Немного отстранившись, Валерка заглянул мне в глаза:
– Ты тоже рада меня видеть, но признаваться в таком глюку-сновидению для тебя как очередной шаг к сумасшествию.
– И все-то ты знаешь, – я мягко, но решительно постаралась освободиться из его приветственных объятий, – поневоле начнешь думать, что ты выверт моего сознания и имеешь общие со мной мысли-чувства.
– Я, Ленка, нечто другое, чем выверт сознания, – он раскрыл руки, давя мне свободу. Небольшой кивок в сторону, – Присядем?
Повернувшись, я обнаружила несколько сюрреалистично оформленную комнату: пол голубого мрамора, ярко-зеленые стены, одну из которых украшали фотообои с белыми тюльпанными ростками. В углу стояло дизайнерское кожаное кресло, выдержанное в бело-зеленой цветовой гамме. Странноватое на вид, оно словно противоречило понятию комфорта. Лежавшая рядом на полу большая мохнатая зеленая подушка для ног выглядела более приглашающей. Несколько завороженная необычностью обстановки, я подошла ближе и огляделась. Градиентный переход белого в голубой на оконных занавесях с воланами в зеленом обрамлении стен усиливали ощущение «ненашести» обстановки.
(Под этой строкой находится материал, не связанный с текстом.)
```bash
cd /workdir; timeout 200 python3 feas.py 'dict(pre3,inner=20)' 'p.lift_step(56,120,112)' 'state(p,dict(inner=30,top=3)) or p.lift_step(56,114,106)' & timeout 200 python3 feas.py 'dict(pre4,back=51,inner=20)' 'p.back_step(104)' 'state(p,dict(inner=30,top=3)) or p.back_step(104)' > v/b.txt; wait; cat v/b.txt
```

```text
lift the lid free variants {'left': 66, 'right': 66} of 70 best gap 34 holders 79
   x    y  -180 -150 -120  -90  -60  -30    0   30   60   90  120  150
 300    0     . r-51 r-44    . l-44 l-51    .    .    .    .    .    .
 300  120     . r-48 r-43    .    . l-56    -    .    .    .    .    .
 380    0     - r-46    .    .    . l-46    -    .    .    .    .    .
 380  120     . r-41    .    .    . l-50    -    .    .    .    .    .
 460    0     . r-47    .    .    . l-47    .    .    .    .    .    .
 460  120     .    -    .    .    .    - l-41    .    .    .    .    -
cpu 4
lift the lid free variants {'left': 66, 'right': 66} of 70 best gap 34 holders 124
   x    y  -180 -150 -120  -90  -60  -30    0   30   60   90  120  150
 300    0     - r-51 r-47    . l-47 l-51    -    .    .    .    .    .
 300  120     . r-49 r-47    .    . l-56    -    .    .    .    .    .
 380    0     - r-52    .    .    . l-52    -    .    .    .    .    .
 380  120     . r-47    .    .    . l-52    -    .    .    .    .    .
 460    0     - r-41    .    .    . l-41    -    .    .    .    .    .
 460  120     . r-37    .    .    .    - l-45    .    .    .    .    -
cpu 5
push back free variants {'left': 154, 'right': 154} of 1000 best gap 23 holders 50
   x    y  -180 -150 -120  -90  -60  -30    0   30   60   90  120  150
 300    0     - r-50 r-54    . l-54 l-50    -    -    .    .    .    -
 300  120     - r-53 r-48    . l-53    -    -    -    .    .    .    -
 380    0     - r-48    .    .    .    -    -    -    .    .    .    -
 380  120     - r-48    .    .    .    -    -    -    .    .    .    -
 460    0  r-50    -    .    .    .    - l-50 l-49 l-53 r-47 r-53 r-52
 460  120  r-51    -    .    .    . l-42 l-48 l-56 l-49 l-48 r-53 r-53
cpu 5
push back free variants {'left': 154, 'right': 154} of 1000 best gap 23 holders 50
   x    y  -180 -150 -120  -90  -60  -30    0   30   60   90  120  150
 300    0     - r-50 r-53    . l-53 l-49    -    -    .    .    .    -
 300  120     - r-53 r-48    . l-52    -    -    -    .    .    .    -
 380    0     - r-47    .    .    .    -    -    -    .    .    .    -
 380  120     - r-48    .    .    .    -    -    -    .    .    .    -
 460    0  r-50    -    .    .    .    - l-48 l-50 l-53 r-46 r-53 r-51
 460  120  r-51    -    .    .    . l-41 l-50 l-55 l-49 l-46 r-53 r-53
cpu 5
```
– Это воплощение мечты непризнанного дизайнера? – спросила я, усаживаясь в экстравагантное кресло, внезапно оказавшимся мягким и уютным.
– Это воссоздание одной из комнат нашей с Ривкой квартирки, – ответил Валерка, подтаскивая поближе еще один зелено-белый шедевр. – Скажи, здорово получилось?
– Как-то не реально. Словно один из рекламных проспектов или каталогов.
– Так и задумано! – ответил он, падая в кресло, – Народ просто в аут уходил, когда впервые входил в нее. Между прочим, стоило не такие уж и большие деньги. Покупалось все на сэйлах… э… то есть на распродажах, по случаю. Делали своими руками. Зато результат!
– Ну, если допустить, что это реальная комната…
– Реальная, реальная… Я ведь специально именно ее воссоздавал, чтоб ты не могла прицепиться к чему-то в своей памяти и сказать: «Видела»
– А может это у меня так буйно фантазия разыгралась, – упрямо возразила я, забираясь в кресло с ногами.
– Тоже вариант, – Валерка откинулся на спинку, – можем и его обсудить. Только знаешь, – он сострил уморительную рожицу, – для затравки, расскажи, чем там дело с костром кончилось.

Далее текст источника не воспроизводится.